L’Afrique conquise par le coupé-décalé

Un nouveau rythme ivoirien enflamme depuis plusieurs mois les pistes du continent.

Publié le 20 septembre 2004 Lecture : 3 minutes.

Pour la deuxième saison consécutive, la Côte d’Ivoire a offert aux mélomanes d’Afrique et de sa diaspora ses meilleurs moments d’ambiance. Après le raz-de-marée provoqué par le 1er Gaou des Magic System et la vague zouglou, on n’imaginait guère Abidjan rester le centre magmatique des rythmes urbains du continent. Et pourtant les secousses enregistrées cette année à Lomé, Cotonou, Ouagadougou, Douala ou Paris ont toutes pour nom de code « coupé-décalé ». Les Abidjanais « coupent » et « décalent » dans un mouvement d’ensemble baptisé « sagacité », comme en écho aux tremblements du dehors.
Né dans les boîtes afro de la capitale française, le mouvement est incarné entre autres par Doug Saga et DJ Jacob, qui en réclament la paternité. « Ça a commencé à Paris, en 2002, quand j’étais DJ au Nelson et à l’Atlantis. J’improvisais sur des chansons et j’ai trouvé le terme de coupé-décalé pour décrire les figures de certains danseurs. »
Fraîchement débarqué dans les bacs, Carton rouge est le premier album de ce jeune agitateur de platines qui a appris à « mettre le show » dans les night-clubs de Treichville avant d’être doublement sacré meilleur disc-jockey de Côte d’Ivoire. Ces six derniers mois, il a plusieurs fois fait le tour des capitales francophones d’Afrique, devenant l’une des têtes d’affiches les plus sollicitées. Les nouvelles rondeurs de l’artiste laissent penser que les royalties qu’il engrange sont loin d’être dérisoires, CD et DVD de coupé-décalé s’arrachant par centaines dans les boutiques spécialisées de Château-Rouge et de la gare de l’Est à Paris.
À la fois musique et danse, le coupé-décalé exploite la base rythmique du zouglou avec des emprunts au rap et des animations inspirées de la scène congolaise, notamment les fameux « atalakus » qui rendent hommage à telle ou telle personnalité en fonction de sa générosité. Dans les boîtes du continent, le ndombolo congolais ne fait plus autant piste comble, et le pays de Koffi Olomidé, terre sacrée de la rumba, reste le seul bastion qui résiste encore à l’assaut de la « sagacité ». Plus personne n’ignore aujourd’hui le refrain « À dormir, à dormir, dormir… à réveiller, à réveiller… » qui donne lieu à des scènes cocasses de danseurs mettant en pratique les paroles. Pour assurer le spectacle, dans le jargon de Yopougon on dirait « pour ambiancer », les chanteurs chargent leurs poches de billets de banque qu’ils distribuent ensuite dans la salle. Parmi les groupes les plus en vue, la Dream Team bénéficie d’une cote respectable. TV2, la deuxième chaîne de télévision ivoirienne, lui a souvent ouvert son plateau. Au Cameroun, Canal 2, une chaîne de télévision privée en vogue, a dégagé des plages spéciales consacrées au phénomène.

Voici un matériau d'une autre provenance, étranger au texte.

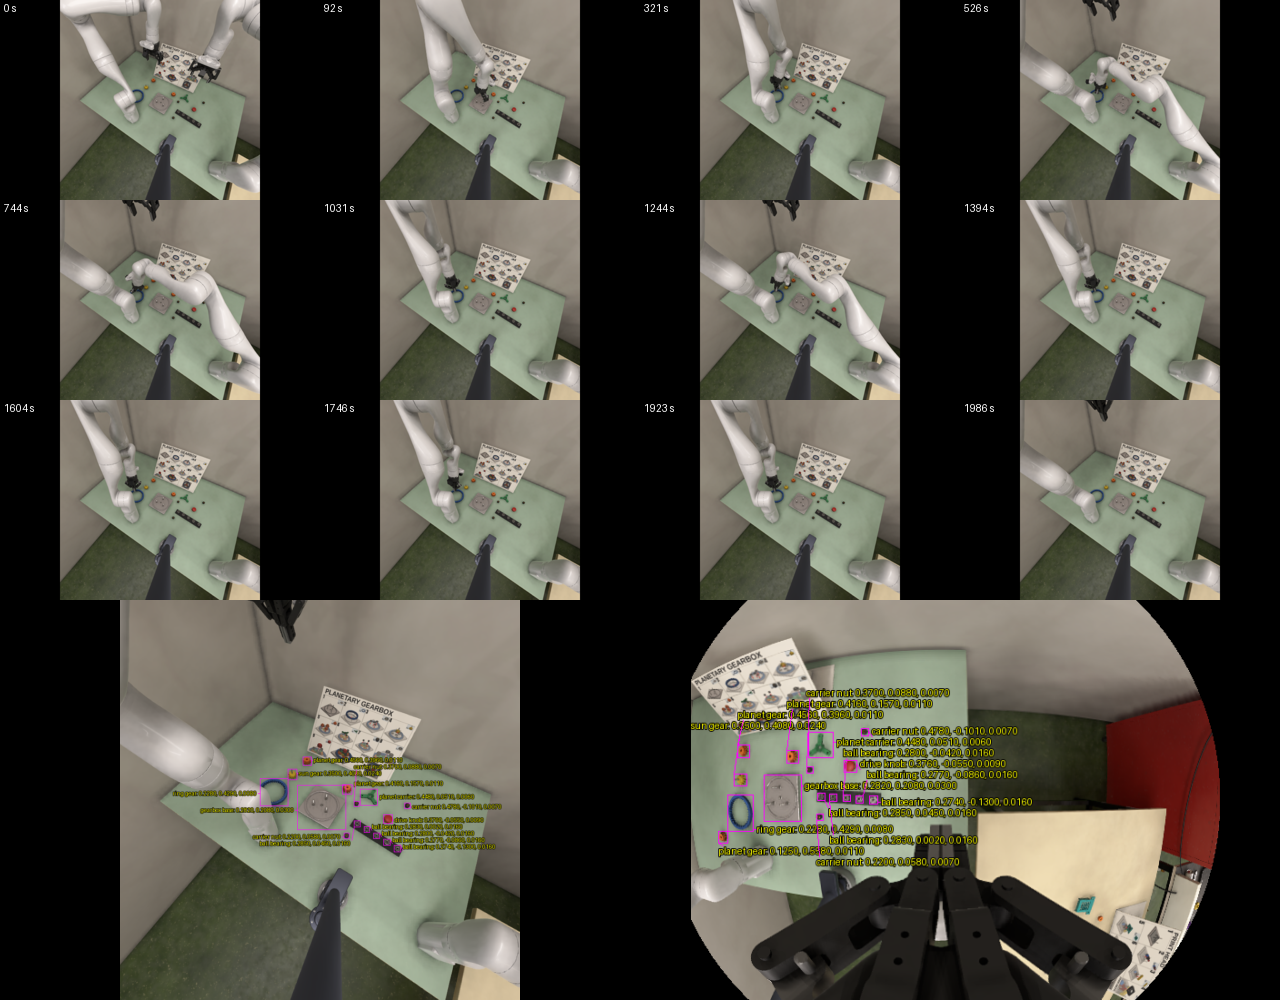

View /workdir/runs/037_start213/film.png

Depuis l’année dernière, un nouveau courant musical enflamme les pistes africaines : la prudencia, ou « danse des hommes prudents ». Ses promoteurs le présentent comme un concept fondé sur la notion de prudence dans tous les actes de la vie courante. Un jeune homme d’affaires, Don Mike, est le « président » du mouvement. Il affiche comme ambition de « permettre à la jeunesse de s’amuser tout en s’éduquant ». Pour se démarquer de la vague coupé-décalé née dans la diaspora, la prudencia se réclame de bases plus vertueuses. La démarche bénéficie, selon ses animateurs, du soutien de stylistes ivoiriens reconnus comme Étienne Marcel, Angybel, Pelify. Des princes de la scène africaine tels qu’Alpha Blondy lui accorderaient leur soutien. Le chanteur Meiway lui a dédié une chanson dans son dernier album, Golgotha.

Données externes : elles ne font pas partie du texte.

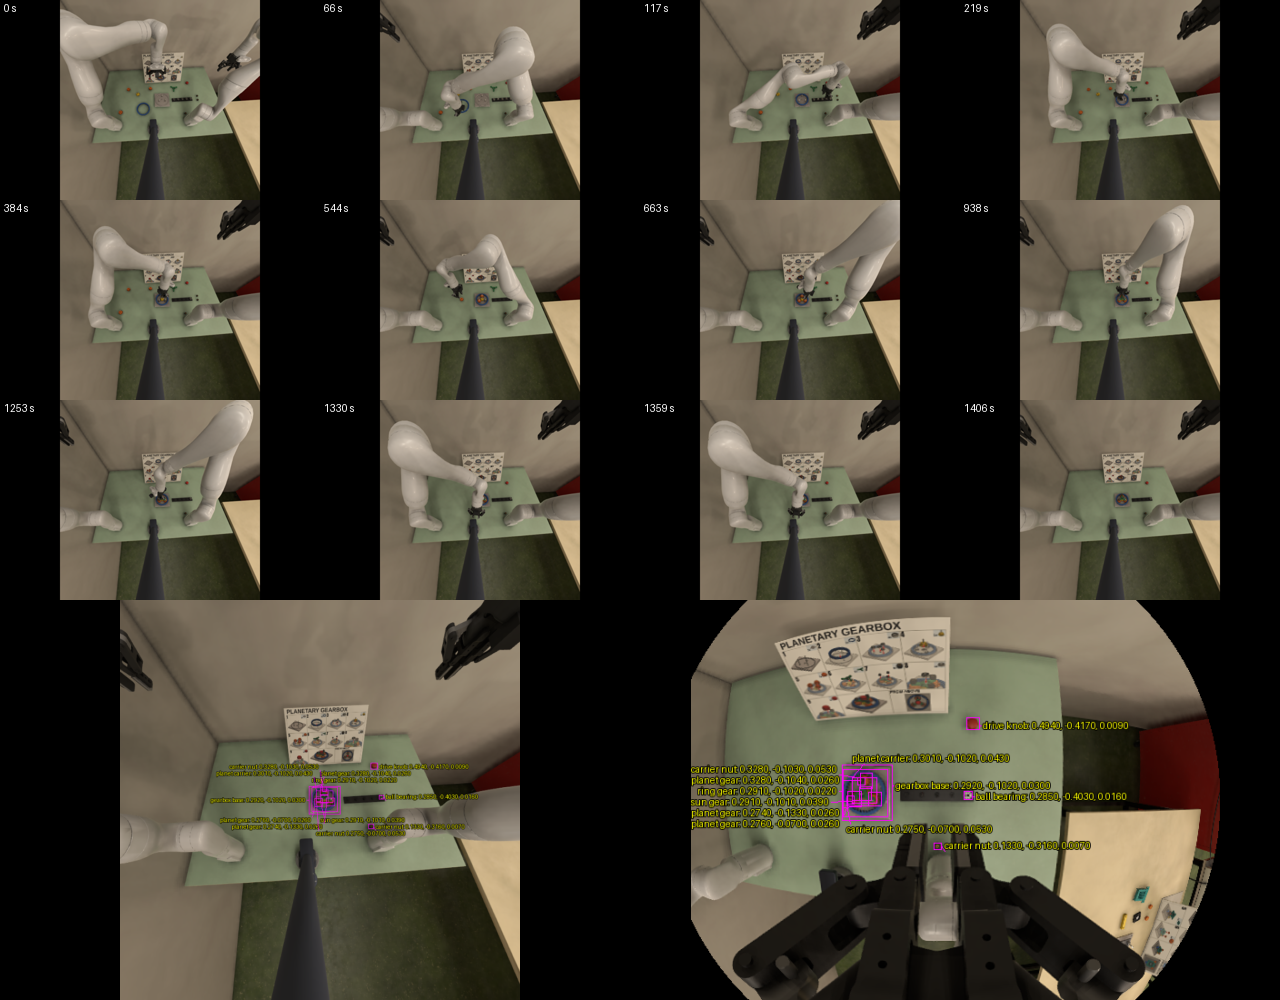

Comme pour le coupé-décalé, un spectacle de prudencia s’articule autour des problèmes de la vie quotidienne, avec une bonne dose d’humour et d’autodérision. Une démarche qui séduit les mélomanes du continent grâce à cette acuité avec laquelle les jeunes artistes ivoiriens auscultent leur société, débusquant avec finesse les particularités des milieux urbains africains. Des chroniques qui rejoignent l’efficacité visuelle de compositions construites comme de petits scénarios et qui nous rappellent qu’une émotion est indissociable d’un contexte socioculturel et politique.